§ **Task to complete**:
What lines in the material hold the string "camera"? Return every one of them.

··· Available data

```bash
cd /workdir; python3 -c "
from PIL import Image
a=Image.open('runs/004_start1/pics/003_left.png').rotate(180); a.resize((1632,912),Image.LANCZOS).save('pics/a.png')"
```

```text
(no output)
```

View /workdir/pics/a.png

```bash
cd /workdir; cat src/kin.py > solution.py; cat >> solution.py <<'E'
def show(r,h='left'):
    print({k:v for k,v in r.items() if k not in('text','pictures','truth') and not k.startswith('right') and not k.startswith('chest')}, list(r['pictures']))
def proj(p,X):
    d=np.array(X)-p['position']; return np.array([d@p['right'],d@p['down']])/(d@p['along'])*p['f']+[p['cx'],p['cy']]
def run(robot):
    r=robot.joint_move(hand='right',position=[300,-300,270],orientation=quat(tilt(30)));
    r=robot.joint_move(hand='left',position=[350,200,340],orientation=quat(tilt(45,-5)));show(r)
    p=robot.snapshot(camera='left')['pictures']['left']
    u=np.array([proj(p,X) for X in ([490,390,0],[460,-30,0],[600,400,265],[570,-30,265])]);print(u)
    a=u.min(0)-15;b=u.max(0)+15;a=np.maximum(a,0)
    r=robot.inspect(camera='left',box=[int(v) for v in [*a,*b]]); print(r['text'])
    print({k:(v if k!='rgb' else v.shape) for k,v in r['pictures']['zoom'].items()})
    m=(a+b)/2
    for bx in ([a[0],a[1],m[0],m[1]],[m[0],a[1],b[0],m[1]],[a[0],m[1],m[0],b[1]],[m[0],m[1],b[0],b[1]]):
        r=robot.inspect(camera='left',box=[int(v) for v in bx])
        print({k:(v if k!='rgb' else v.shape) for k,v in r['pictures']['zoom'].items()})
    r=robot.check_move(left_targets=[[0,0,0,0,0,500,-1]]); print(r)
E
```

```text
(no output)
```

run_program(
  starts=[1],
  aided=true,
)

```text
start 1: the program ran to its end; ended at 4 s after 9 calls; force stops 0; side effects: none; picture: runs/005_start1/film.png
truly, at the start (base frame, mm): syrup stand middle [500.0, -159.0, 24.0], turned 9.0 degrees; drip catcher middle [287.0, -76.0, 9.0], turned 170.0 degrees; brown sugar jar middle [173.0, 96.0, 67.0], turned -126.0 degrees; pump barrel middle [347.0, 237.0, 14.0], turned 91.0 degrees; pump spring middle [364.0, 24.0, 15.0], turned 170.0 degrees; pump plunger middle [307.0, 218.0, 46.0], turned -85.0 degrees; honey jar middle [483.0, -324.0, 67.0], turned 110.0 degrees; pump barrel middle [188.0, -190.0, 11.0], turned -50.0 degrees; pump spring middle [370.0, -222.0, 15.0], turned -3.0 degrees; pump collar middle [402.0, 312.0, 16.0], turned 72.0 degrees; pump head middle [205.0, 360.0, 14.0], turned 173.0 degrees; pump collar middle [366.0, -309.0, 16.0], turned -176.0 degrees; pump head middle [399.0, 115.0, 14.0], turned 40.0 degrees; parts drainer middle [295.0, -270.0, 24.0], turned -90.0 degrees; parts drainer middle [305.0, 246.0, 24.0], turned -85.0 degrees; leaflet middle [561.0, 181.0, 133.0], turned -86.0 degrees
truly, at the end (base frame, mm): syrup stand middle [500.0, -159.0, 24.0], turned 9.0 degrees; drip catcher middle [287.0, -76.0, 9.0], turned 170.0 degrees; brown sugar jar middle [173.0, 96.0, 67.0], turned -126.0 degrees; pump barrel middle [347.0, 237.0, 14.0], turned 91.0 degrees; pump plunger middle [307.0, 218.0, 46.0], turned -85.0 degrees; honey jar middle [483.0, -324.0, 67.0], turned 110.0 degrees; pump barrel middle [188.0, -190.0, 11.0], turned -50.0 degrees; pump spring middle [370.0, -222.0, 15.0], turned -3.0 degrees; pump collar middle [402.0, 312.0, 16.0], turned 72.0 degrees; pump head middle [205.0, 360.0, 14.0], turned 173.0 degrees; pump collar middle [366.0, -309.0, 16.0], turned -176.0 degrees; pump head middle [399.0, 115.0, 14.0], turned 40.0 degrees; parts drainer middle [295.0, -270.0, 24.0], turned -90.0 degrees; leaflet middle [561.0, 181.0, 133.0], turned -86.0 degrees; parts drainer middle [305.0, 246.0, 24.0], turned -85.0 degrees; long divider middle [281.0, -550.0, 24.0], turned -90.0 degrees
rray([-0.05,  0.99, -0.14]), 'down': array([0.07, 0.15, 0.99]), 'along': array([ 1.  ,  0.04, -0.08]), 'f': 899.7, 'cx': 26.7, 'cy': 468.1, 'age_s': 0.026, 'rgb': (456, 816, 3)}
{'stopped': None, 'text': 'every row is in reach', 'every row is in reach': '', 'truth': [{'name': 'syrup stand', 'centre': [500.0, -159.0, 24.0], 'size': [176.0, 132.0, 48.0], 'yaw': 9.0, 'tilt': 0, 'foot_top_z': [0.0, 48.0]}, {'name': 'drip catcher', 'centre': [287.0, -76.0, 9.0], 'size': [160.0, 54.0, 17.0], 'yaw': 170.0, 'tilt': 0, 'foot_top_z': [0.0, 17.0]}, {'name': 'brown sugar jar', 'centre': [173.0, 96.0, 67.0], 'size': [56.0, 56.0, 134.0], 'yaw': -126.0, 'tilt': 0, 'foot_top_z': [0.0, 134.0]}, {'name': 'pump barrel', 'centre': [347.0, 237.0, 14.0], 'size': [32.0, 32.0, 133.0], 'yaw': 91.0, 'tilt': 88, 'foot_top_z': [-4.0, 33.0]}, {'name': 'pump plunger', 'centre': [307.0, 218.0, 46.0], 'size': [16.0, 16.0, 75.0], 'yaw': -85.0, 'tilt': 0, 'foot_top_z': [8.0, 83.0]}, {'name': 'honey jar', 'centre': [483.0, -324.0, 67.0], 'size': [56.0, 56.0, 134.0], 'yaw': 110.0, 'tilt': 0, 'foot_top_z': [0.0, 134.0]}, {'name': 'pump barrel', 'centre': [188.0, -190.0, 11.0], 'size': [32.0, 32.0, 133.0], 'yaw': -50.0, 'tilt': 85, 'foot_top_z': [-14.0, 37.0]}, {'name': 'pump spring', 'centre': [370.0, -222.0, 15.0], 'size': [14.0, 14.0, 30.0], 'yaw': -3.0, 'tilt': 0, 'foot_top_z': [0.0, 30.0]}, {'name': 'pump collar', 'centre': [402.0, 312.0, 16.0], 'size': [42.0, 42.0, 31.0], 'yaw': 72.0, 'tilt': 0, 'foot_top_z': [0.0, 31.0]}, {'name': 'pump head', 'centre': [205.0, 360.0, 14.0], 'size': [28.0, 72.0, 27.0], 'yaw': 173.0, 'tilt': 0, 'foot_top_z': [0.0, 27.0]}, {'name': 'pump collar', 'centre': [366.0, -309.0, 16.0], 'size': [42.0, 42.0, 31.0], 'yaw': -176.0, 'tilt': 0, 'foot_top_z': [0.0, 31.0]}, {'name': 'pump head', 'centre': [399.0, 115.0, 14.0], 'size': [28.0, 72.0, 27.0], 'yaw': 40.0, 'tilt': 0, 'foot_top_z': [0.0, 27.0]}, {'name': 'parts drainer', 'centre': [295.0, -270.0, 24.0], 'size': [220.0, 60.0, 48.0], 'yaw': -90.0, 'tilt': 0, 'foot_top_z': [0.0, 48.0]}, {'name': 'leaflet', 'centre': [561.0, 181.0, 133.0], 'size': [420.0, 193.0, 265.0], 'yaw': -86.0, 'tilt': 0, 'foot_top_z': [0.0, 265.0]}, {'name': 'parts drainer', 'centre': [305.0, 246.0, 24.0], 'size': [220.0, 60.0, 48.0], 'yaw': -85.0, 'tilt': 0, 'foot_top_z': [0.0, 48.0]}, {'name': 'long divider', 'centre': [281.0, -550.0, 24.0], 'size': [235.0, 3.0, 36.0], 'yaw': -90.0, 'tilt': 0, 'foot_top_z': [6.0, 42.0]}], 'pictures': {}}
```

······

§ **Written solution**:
    p=robot.snapshot(camera='left')['pictures']['left']
    r=robot.inspect(camera='left',box=[int(v) for v in [*a,*b]]); print(r['text'])
        r=robot.inspect(camera='left',box=[int(v) for v in bx])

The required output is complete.